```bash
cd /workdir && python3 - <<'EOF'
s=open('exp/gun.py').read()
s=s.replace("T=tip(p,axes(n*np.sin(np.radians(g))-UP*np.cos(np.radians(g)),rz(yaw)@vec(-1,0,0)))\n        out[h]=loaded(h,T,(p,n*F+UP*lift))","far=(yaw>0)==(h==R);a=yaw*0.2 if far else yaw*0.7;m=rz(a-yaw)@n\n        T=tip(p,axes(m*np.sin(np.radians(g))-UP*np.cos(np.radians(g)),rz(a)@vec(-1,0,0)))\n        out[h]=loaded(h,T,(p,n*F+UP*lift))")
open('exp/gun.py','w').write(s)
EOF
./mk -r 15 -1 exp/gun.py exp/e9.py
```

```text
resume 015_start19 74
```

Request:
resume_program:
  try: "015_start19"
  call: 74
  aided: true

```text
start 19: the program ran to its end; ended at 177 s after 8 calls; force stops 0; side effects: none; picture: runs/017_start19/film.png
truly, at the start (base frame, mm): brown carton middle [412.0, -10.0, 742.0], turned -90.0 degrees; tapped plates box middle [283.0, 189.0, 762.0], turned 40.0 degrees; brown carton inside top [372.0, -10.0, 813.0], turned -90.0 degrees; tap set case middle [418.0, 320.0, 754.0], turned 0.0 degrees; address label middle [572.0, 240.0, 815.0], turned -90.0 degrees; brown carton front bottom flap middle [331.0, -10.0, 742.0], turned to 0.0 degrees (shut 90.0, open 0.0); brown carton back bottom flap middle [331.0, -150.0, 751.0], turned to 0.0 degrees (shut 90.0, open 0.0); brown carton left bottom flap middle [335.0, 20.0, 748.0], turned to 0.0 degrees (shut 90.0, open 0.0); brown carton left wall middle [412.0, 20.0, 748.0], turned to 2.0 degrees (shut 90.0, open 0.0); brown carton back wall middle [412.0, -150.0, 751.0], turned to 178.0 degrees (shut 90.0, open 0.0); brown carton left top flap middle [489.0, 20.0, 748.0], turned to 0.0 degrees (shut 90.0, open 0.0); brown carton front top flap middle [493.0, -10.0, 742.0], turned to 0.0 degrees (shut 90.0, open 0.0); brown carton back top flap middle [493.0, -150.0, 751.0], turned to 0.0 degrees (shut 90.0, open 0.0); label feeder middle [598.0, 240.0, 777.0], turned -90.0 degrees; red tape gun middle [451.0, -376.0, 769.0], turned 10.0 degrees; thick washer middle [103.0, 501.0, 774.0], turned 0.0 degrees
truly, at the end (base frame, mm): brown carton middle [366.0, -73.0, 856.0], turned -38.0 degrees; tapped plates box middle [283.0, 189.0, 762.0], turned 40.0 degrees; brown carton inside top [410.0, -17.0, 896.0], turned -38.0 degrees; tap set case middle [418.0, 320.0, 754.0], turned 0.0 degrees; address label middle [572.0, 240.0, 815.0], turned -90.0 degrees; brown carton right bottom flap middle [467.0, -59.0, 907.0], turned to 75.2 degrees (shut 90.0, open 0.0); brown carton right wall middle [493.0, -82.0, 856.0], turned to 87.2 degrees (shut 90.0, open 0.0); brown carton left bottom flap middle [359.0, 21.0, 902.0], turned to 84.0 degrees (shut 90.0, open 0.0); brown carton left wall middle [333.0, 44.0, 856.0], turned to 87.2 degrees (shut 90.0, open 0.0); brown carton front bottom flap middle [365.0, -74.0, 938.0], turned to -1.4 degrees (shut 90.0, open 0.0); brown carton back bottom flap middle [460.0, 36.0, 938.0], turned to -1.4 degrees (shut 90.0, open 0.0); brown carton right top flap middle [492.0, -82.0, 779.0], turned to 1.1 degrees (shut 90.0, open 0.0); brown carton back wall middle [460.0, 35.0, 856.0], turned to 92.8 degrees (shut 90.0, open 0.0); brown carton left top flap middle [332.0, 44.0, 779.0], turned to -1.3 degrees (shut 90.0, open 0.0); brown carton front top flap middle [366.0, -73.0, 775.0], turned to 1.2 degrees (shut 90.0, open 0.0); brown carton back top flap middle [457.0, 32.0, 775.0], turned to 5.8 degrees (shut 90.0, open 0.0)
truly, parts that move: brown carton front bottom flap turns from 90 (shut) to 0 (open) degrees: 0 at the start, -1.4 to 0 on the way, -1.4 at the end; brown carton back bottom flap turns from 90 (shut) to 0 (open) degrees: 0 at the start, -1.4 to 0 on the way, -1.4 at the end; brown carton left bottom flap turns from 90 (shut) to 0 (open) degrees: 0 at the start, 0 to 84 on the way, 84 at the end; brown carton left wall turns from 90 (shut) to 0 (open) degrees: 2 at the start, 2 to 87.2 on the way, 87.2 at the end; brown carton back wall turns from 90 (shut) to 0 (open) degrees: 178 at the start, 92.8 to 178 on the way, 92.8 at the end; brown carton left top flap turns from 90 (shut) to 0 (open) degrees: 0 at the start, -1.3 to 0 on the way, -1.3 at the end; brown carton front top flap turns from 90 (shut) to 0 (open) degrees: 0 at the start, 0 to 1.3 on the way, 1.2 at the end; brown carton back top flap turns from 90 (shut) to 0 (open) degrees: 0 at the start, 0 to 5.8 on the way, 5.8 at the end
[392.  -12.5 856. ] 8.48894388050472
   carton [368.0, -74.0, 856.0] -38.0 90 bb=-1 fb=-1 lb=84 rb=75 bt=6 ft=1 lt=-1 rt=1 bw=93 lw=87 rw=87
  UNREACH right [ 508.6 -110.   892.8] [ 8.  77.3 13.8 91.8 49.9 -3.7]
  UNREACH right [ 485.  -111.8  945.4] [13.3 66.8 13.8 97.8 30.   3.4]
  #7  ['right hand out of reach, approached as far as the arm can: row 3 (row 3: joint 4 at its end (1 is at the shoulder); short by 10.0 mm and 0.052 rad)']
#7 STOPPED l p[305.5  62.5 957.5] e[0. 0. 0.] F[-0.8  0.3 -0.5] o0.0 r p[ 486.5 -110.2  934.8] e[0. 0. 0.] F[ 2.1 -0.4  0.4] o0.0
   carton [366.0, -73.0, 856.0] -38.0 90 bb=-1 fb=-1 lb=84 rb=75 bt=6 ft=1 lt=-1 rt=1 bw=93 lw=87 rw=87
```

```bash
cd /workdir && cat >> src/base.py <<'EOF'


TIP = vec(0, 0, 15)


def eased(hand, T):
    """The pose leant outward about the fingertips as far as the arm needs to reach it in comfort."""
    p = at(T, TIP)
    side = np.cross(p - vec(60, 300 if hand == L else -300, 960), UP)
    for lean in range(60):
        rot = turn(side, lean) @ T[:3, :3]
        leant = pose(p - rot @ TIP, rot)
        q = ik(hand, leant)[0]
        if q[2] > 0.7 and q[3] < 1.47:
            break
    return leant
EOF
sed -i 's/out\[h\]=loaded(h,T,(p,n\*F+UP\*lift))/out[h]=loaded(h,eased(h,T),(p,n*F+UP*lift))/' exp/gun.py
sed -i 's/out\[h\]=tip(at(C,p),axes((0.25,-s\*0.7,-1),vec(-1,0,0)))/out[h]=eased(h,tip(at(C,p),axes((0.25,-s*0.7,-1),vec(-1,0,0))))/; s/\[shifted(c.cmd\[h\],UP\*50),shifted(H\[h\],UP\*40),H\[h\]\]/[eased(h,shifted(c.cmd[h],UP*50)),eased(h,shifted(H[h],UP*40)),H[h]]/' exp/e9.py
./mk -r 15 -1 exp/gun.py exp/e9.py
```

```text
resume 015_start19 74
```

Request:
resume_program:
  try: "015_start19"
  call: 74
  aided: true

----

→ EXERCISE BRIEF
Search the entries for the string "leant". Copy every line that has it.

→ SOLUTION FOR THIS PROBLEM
    """The pose leant outward about the fingertips as far as the arm needs to reach it in comfort."""
        leant = pose(p - rot @ TIP, rot)
        q = ik(hand, leant)[0]
    return leant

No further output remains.